Chegaram perto, inclusive, de eliminar os portugueses da região entre
Pernambuco e São Vicente, o que levou a Coroa a buscar uma solução
administrativa que por fim se definiu na criação de um governo-geral.

A Coroa enviou Tomé de Souza como governador-geral, transformando a


Bahia numa capitania real. A Bahia era, aos olhos portugueses da época, a
região mais conveniente para iniciar o povoamento, pois tinha em disposição o
porto, rios próximos e fertilidade da terra. De início, o governo-geral não
extinguiu o sistema de capitanias, mas atuou em concomitância. No entanto,
com o passar do tempo, a Coroa foi adquirindo capitanias em seu nome,
fazendo com que as hereditárias perdessem, aos poucos, sua importância.
Junto do governador-geral, vieram à América os primeiros grupos jesuítas e
escravos africanos.

Os jesuítas foram responsáveis pela domesticação dos selvagens, facilitando a


exploração da mão-de-obra e de recursos naturais através da reconfiguração
das populações nativas ao modelo católico-europeu, implicada pela
evangelização em massa. Os padres jesuítas estabeleceram uma relação de
confiança com os indígenas e promoviam um discurso de “proteção aos
indígenas” que se limitava a nível físico, mas não envolvia a proteção à
integridade, cultura e liberdade religiosa. A proteção aos indígenas foi um
mecanismo que apresentou mais vantagens aos europeus do que aos próprios
nativos e ainda assim não impediu que os povos originários fossem dizimados
em larga escala.

A alta mortalidade indígena forçou a adoção de um novo sistema escravista e


por isso se introduziu o tráfico negreiro no contexto. A transição do escravismo
indígena para o africano resultou em vantagens econômicas para a Coroa, mas
isso não foi planejado e nem mesmo constituiu objetivo inicial. A montagem da
economia açucareira é um processo simultâneo à formação da elite colonial,
estratos sociais na colônia e exploração escravista.

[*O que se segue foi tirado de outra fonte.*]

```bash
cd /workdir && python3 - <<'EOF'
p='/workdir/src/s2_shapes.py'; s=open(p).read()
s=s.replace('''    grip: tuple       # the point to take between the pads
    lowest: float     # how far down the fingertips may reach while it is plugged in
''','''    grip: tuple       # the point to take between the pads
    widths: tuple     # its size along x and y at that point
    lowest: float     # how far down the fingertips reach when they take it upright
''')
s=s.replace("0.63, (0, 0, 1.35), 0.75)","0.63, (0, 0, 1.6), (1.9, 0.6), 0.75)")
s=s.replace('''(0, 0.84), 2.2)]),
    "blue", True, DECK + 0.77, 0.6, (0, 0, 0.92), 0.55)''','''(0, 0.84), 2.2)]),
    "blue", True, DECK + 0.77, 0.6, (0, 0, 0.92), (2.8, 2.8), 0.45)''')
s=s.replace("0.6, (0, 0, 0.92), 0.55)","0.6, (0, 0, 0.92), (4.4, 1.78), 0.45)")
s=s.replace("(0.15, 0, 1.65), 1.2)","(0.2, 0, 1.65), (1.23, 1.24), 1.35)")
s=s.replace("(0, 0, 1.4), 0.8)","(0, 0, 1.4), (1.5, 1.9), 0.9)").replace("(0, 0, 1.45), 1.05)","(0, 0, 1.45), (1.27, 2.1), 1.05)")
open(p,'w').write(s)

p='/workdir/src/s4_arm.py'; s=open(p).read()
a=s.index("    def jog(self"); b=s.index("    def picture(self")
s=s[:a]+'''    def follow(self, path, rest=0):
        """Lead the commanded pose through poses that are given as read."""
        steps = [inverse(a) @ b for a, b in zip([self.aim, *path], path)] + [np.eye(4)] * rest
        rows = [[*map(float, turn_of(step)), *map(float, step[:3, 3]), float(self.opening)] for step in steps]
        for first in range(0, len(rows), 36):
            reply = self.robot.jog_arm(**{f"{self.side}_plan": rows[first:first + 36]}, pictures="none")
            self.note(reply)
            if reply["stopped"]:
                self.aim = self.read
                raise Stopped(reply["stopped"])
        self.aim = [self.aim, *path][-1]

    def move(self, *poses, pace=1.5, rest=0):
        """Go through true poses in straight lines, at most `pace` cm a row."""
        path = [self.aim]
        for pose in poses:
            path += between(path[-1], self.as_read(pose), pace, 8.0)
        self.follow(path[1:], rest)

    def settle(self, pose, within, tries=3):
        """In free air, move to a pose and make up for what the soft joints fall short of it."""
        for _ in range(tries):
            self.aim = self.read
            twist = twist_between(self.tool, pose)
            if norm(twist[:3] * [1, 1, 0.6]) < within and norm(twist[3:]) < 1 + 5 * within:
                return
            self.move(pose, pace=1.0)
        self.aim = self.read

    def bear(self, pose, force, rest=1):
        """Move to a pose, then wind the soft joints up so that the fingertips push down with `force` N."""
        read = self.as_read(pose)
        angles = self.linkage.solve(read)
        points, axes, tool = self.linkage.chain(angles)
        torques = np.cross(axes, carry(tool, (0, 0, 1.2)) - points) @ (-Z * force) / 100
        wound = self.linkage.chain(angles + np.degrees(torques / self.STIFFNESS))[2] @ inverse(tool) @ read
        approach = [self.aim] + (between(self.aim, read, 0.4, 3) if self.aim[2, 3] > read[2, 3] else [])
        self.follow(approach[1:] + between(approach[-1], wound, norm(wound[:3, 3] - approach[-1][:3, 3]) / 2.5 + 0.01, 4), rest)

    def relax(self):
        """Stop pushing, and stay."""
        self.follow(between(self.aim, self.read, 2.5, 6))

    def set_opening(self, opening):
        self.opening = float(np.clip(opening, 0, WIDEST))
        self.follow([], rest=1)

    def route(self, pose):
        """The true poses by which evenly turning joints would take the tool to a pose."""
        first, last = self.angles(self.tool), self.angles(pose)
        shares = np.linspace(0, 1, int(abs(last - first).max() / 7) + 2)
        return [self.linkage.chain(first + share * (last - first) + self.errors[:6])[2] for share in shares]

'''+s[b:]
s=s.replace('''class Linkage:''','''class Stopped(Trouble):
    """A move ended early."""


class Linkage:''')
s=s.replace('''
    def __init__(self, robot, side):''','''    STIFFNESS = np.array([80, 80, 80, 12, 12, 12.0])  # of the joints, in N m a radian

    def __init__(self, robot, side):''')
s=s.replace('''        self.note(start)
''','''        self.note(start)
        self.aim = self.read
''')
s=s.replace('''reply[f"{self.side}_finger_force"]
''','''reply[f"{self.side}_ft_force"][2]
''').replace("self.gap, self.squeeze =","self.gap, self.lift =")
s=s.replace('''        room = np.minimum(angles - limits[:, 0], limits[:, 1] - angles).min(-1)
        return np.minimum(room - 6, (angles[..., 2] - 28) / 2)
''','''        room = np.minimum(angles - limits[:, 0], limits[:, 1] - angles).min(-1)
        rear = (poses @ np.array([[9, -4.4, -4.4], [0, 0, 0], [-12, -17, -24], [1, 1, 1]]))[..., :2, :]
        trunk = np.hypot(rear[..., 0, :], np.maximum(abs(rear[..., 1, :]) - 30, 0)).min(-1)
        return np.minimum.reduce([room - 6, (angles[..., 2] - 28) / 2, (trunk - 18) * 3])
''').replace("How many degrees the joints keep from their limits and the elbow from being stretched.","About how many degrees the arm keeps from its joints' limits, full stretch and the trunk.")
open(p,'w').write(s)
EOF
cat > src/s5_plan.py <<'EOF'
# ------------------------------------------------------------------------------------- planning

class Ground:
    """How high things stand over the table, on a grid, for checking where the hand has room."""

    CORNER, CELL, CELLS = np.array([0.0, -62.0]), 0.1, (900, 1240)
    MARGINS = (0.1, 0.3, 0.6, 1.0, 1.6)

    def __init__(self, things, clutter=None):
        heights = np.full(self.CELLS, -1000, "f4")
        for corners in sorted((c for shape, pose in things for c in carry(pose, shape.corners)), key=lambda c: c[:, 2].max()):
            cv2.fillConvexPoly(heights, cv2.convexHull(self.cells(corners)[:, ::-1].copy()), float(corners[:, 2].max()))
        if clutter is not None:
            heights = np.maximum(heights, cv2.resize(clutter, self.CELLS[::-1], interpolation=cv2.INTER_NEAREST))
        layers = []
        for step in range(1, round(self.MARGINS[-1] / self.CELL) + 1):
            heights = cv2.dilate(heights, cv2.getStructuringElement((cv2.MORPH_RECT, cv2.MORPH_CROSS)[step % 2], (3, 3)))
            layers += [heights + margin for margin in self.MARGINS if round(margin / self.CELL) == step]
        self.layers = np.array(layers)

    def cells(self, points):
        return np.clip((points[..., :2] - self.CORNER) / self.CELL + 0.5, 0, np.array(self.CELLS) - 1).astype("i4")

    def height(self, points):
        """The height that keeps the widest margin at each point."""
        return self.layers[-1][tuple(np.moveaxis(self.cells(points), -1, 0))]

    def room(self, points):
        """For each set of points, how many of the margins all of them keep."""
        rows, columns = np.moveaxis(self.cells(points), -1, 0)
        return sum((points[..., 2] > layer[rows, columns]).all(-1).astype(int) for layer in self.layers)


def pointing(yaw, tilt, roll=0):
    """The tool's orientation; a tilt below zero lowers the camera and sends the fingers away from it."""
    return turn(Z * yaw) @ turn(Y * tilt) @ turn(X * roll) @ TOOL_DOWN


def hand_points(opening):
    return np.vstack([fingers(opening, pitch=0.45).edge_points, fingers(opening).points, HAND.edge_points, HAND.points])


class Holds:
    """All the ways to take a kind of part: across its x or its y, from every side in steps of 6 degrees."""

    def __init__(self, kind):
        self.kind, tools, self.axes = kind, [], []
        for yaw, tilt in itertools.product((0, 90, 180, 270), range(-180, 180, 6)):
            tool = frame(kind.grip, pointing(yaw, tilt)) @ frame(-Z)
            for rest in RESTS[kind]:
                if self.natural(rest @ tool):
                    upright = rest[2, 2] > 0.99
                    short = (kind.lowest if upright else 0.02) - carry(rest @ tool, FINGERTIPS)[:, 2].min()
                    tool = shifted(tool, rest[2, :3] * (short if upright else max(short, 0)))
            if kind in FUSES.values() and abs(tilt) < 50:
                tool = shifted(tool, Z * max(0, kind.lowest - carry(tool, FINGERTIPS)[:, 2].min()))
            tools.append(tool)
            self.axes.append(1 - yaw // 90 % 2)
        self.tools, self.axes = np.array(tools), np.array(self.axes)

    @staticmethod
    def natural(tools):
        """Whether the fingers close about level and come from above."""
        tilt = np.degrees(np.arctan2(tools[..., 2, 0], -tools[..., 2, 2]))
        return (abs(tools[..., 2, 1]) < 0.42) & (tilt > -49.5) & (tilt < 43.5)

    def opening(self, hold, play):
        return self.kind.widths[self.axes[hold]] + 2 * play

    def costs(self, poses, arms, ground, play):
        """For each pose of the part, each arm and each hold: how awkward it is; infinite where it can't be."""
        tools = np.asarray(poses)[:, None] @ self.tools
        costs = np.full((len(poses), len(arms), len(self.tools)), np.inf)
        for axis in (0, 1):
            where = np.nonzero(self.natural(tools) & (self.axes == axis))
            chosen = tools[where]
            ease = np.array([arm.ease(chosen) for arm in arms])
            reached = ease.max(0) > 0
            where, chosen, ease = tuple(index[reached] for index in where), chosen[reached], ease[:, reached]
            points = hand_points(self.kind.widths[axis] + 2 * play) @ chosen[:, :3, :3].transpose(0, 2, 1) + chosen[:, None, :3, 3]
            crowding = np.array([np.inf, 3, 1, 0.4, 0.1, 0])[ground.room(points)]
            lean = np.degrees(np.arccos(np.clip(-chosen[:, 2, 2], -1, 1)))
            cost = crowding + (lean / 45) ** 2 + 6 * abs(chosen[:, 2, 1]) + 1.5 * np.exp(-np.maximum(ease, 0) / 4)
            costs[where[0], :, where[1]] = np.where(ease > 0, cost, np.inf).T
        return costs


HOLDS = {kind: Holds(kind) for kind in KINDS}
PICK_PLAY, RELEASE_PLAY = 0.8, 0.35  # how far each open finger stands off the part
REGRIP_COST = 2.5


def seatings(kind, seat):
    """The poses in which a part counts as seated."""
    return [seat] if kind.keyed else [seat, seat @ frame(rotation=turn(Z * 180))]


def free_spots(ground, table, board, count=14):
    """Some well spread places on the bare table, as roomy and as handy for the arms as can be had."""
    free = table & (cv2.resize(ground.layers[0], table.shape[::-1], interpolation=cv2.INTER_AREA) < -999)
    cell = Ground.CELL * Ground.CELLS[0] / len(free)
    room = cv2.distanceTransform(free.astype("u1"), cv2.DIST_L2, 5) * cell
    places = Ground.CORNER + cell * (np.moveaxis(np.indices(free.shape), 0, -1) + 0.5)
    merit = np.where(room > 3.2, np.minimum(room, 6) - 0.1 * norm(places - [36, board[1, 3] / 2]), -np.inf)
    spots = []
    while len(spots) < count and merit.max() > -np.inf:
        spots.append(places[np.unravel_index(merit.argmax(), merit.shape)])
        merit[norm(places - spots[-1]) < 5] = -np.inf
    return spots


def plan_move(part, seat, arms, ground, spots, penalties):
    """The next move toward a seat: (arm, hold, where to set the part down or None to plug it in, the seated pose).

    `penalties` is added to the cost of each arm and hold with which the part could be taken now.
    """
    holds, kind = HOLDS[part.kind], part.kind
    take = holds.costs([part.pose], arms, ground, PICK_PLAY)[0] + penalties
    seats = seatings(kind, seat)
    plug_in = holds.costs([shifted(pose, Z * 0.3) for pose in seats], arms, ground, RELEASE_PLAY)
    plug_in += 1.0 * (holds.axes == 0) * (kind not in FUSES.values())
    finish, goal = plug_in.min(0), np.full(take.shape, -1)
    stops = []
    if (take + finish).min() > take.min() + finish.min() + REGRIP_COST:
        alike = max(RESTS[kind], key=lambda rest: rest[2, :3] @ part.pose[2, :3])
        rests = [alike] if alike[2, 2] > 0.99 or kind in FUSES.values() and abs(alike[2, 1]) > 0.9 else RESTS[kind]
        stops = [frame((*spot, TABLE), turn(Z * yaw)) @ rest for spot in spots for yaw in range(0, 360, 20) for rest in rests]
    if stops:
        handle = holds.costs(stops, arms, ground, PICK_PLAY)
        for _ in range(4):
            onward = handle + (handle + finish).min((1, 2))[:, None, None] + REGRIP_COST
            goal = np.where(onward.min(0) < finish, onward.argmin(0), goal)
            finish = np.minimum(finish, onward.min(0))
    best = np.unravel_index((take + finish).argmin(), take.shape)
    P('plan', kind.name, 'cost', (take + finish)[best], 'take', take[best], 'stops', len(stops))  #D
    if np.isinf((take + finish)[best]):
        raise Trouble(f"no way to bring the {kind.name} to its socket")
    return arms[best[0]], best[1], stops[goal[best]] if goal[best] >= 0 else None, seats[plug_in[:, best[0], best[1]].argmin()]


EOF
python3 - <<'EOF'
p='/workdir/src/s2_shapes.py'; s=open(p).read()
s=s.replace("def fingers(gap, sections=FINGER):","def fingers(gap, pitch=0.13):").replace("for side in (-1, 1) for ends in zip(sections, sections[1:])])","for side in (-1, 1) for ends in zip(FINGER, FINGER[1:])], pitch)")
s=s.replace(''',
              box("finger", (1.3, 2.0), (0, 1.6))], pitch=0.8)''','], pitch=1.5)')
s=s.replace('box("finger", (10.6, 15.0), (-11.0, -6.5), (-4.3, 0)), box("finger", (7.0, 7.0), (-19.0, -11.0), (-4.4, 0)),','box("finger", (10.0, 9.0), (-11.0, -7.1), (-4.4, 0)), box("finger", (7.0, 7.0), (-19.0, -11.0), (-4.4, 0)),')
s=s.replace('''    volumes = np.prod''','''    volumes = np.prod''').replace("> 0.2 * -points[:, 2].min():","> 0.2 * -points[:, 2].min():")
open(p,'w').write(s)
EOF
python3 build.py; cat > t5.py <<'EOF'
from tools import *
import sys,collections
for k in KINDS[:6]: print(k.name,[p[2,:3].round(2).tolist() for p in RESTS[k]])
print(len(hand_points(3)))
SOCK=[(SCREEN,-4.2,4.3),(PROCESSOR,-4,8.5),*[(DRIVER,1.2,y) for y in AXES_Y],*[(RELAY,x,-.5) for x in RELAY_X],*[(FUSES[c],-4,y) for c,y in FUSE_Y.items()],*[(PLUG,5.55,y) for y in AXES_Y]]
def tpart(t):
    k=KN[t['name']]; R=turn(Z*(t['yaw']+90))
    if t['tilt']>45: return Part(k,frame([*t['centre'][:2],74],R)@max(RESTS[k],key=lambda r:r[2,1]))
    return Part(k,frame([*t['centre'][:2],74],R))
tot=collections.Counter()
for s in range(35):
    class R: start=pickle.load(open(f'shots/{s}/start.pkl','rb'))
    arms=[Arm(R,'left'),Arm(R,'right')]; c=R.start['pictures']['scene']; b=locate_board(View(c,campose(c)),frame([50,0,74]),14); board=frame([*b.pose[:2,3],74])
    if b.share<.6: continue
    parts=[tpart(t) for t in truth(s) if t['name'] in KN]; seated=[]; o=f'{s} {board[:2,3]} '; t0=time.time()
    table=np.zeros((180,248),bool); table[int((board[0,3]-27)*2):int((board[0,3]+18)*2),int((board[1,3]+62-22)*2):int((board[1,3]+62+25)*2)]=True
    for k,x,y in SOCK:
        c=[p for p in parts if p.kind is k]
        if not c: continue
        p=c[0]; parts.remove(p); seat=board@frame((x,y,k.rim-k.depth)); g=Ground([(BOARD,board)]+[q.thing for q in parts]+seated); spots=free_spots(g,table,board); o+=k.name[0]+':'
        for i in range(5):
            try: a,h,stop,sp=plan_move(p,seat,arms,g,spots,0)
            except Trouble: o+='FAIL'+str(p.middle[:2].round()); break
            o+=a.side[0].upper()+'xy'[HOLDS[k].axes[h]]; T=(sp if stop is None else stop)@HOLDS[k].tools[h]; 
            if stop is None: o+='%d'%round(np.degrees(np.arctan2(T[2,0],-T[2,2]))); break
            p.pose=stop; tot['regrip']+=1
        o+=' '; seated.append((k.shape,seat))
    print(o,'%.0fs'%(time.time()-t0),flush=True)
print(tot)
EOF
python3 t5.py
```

Através do ciclo do açúcar, configura-se a sociedade colonial com o modelo de


família patriarcal presente sobretudo na elite constituída pelos senhores de
engenho e portugueses com cargos administrativos, mas que não se aplicava
de forma tão expressiva nas camadas mais pobres da sociedade, compostas
por indígenas catequizados, africanos escravizados e mestiços.

Através de todos os processos e fatores aqui mencionados, constitui-se a


colonização da América Portuguesa que não foi planejada e implementada
instantaneamente. A noção da vigência de um sistema colonial teve ocorrência
tardia, em consequência desses processos históricos, sobretudo a
promulgação do exclusivo metropolitano, que hoje é entendido como o
elemento chave para a configuração do sistema colonial.